The Las Vegas Aces beat the Minnesota Lynx in a game decided in crunch time and moved into the No. 1 spot in the WNBA standings, a result that also pushed Las Vegas atop the Western Conference Commissioner’s Cup race.
The victory — one of seven league games this week decided in overtime or by one possession — gave the Aces control of both the standings and a clearer path to the Cup final. With the Aces needing one win in their next two games against Dallas and Phoenix, a single result will send Las Vegas to the Commissioner’s Cup final for the third time in five years.
The numbers underline the swing: the Aces claimed the league’s top position and moved into first in the Cup’s West bracket in the same night. That double gain shifts short-term stakes for both playoff seeding chatter and the midseason prize, because a Cup final berth gives the Aces a tangible, immediate target as the regular season tightens.
The week’s volatility—seven tightly decided games—frames the result. Close finishes have scrambled the table and handed short windows of leverage to teams that can finish tight games; Las Vegas turned one of those windows into a full takeover. For Minnesota, the loss cost the Lynx their hold on first and left them chasing again in a crowded race.
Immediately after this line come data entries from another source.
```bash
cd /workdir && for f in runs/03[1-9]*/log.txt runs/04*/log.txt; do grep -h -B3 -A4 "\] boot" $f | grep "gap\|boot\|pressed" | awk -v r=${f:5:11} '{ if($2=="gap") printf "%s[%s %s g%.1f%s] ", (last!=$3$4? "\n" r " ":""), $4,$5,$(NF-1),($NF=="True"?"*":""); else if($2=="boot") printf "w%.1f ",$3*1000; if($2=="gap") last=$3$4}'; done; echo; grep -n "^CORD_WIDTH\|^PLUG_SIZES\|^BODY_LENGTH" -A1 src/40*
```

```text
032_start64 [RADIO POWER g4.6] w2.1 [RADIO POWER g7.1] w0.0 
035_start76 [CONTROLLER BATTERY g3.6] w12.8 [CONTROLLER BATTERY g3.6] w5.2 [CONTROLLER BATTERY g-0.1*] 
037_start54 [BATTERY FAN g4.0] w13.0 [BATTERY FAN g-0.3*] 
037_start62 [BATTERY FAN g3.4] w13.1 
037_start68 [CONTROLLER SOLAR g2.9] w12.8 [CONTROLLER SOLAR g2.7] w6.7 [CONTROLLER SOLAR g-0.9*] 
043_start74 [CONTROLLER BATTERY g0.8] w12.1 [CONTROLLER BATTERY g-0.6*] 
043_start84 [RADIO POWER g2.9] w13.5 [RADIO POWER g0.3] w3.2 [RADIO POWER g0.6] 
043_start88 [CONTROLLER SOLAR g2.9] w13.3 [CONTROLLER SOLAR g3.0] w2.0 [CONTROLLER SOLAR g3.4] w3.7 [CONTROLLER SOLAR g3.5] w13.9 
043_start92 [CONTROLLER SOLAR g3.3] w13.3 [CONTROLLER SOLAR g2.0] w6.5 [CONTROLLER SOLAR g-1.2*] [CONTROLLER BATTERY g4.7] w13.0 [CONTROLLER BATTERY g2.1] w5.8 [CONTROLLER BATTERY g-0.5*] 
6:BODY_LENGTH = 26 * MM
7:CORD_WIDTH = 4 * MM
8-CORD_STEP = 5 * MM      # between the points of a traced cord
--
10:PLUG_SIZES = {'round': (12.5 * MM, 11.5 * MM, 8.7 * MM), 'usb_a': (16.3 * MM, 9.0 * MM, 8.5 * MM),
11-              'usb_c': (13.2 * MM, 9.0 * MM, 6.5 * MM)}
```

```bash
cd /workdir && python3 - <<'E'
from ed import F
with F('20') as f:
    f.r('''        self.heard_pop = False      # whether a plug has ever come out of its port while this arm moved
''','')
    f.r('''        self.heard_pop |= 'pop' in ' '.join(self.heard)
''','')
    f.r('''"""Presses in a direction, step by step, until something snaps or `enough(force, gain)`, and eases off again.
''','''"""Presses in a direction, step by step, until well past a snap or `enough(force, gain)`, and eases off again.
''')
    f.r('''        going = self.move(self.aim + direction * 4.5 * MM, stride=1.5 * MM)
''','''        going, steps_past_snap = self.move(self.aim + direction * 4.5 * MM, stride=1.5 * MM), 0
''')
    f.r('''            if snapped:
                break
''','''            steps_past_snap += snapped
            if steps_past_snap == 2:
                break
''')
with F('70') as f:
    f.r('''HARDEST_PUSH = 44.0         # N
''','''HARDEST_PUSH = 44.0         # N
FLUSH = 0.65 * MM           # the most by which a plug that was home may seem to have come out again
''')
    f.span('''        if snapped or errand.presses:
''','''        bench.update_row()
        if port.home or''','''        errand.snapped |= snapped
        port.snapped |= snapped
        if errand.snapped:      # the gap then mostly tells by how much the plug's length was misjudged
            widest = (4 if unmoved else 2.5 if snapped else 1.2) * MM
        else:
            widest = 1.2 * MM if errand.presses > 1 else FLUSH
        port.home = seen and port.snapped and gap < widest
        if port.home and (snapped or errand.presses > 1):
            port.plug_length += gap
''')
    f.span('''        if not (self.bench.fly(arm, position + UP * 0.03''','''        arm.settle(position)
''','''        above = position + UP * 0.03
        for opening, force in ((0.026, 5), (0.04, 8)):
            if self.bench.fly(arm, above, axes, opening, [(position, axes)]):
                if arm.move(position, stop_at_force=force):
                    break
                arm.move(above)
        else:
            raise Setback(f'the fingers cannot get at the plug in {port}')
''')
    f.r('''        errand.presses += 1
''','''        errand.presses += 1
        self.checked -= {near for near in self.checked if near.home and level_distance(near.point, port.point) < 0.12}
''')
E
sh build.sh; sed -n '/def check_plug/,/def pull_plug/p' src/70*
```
In the East, the New York Liberty clinched their bracket’s Commissioner’s Cup bid with one game to go, propelled by the league’s longest current winning streak and a recent defensive surge. Over the last five games New York posted the WNBA’s best defensive rating, an achievement that came even as the team started a rookie and Marine Johannès in the backcourt during that span.
That defensive progression arrived with a historic note: Breanna Stewart made history on Sunday with a career-high seven blocks, becoming the 16th player in WNBA history to record seven blocks in a single game. Stewart’s performance capped a week in which New York’s frontcourt — Stewart and Jonquel Jones — continued to be described as the best in the league despite both players being described by evaluators as not fully at their peaks. The paradox — an all-time-caliber pairing producing elite results while skeptics say neither is at her best — remains one of the league’s more interesting frictions.
The Aces’ climb reshuffles immediate priorities. Securing at least one win in the next two games against Dallas and Phoenix would lock in Las Vegas’s Cup-final appearance and cement the No. 1 position for the short term. Lose both and the Aces would find themselves vulnerable to the same late-week chaos that helped them rise this time, because the standings are thinly separated and every one-possession outcome ripples through the table.
What comes next is blunt: Las Vegas controls its fate. One win in two games sends the Aces to the Commissioner’s Cup final and strengthens their claim on the top of the WNBA standings; failure to get that win hands the initiative back to rivals in a week when a single possession has decided multiple matchups. The real question now is whether a team that seized momentum in crunch time can close the job against Dallas or Phoenix — and whether the Liberty’s defensive stride and Stewart’s shot-blocking peak will be enough to alter the chase for control in the East.